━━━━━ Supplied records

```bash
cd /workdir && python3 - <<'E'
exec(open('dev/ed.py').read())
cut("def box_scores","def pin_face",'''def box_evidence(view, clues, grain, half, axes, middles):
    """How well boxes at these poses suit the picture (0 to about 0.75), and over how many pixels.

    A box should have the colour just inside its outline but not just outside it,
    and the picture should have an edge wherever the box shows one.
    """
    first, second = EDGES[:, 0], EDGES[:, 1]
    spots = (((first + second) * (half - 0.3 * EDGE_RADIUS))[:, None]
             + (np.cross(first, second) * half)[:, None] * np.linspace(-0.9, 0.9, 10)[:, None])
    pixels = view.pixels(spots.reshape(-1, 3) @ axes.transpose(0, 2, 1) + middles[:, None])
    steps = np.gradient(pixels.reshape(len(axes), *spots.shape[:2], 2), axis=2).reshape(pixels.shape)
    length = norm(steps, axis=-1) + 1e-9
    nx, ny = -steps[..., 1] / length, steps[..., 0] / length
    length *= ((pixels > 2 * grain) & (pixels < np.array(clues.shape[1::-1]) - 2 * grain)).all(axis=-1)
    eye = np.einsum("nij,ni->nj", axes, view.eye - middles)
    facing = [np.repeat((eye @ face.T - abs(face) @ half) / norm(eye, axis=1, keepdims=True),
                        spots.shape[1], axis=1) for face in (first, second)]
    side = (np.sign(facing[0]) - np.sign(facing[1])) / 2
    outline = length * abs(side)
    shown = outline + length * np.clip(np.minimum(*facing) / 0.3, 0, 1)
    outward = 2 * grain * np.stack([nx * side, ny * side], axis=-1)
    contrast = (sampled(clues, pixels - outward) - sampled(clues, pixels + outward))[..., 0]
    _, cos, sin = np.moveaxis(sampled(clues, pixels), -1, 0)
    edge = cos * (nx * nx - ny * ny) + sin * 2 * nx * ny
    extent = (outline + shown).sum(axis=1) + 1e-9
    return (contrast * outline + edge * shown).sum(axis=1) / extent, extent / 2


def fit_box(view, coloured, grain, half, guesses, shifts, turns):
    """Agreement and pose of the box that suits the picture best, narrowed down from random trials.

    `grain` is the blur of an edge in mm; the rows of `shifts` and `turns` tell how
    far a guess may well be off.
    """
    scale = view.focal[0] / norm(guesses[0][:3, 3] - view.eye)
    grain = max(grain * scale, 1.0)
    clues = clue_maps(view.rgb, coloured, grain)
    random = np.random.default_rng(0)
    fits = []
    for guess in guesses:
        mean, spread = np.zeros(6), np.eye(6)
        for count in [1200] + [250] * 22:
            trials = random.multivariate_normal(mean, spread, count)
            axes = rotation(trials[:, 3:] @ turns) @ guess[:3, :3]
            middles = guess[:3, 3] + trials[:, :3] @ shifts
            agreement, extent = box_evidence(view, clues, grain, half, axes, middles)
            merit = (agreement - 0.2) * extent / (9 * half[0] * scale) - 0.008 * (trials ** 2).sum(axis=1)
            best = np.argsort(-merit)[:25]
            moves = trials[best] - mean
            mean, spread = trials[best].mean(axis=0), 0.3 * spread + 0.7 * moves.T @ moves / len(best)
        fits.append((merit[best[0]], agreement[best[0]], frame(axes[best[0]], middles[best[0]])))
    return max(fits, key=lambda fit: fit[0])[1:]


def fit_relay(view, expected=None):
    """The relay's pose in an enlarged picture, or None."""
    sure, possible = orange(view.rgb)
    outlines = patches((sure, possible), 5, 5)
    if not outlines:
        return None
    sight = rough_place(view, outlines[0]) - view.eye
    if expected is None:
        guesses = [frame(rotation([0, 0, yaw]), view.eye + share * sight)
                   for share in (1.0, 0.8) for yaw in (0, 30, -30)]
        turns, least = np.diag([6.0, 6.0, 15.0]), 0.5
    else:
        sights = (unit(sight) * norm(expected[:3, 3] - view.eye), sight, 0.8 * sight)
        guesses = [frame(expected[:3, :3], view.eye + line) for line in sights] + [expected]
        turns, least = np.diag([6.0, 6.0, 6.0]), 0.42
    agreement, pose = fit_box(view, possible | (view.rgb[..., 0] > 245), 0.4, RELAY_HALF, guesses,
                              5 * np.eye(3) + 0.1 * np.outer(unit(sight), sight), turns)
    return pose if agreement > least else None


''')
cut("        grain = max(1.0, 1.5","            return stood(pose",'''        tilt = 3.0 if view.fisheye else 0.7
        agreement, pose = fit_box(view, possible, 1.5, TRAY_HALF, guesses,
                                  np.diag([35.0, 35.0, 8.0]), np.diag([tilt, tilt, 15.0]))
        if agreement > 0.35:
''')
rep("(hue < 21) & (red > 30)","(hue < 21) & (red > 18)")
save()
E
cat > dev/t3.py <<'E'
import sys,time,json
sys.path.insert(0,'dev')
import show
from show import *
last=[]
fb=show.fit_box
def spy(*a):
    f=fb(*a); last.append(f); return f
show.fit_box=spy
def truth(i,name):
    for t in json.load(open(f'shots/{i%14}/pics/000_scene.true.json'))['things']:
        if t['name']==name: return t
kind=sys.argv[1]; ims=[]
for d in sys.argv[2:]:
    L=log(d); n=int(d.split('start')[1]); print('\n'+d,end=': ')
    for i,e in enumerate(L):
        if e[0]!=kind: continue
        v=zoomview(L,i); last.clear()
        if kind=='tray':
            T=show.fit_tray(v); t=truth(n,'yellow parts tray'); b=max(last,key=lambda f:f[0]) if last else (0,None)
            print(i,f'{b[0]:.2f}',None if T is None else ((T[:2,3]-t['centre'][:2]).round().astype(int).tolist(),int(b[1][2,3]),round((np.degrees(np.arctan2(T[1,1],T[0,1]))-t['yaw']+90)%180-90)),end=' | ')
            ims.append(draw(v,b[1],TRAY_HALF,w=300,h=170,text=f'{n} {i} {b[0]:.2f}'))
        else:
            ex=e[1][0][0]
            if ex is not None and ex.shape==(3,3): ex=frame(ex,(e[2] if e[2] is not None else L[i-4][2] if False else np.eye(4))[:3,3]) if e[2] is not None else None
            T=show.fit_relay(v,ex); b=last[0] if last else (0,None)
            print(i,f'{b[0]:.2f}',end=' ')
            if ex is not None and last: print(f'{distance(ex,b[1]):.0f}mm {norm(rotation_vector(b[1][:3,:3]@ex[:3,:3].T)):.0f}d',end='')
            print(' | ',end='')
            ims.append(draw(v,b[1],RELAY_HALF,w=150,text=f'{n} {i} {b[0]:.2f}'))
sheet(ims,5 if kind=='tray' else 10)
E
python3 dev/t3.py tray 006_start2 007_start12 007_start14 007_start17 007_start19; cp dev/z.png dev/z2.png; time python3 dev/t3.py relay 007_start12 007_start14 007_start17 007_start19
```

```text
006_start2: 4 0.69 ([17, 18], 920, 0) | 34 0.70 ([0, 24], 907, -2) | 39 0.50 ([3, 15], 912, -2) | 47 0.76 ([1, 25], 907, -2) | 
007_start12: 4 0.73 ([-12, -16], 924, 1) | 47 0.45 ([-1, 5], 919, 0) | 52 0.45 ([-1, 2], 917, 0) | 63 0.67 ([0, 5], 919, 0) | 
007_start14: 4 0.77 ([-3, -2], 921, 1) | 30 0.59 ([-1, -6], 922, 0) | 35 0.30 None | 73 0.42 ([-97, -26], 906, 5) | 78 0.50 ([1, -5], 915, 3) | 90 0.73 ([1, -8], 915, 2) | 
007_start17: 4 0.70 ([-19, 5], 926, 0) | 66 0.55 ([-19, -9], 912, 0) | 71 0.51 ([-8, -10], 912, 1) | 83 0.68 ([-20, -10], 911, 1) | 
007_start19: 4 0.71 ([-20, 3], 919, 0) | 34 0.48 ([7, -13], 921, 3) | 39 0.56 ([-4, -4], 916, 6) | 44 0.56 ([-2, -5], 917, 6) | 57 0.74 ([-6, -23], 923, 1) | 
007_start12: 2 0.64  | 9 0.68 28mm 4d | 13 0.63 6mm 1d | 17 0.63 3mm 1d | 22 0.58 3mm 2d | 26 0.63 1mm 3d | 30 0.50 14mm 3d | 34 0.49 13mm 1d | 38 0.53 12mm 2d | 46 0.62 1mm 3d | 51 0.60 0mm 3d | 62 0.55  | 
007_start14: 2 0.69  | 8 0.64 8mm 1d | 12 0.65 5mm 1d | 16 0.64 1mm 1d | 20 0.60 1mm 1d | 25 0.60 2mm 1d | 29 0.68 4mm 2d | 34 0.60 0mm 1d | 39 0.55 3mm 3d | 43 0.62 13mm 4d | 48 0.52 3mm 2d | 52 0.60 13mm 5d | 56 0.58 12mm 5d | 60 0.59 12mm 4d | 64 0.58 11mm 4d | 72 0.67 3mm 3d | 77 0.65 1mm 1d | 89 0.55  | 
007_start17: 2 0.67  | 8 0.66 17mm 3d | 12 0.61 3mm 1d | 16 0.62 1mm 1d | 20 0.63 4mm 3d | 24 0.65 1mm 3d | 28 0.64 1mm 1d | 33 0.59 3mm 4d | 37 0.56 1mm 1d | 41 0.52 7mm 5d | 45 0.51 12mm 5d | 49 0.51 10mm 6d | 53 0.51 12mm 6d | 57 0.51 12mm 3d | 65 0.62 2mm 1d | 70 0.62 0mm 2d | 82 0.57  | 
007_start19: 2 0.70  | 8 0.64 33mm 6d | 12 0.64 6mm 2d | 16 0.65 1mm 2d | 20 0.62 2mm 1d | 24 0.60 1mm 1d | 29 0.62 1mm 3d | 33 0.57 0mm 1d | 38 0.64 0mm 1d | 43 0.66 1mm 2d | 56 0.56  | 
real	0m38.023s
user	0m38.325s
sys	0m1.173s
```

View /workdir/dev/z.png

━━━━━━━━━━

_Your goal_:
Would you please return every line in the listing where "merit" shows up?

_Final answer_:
            merit = (agreement - 0.2) * extent / (9 * half[0] * scale) - 0.008 * (trials ** 2).sum(axis=1)
            best = np.argsort(-merit)[:25]
        fits.append((merit[best[0]], agreement[best[0]], frame(axes[best[0]], middles[best[0]])))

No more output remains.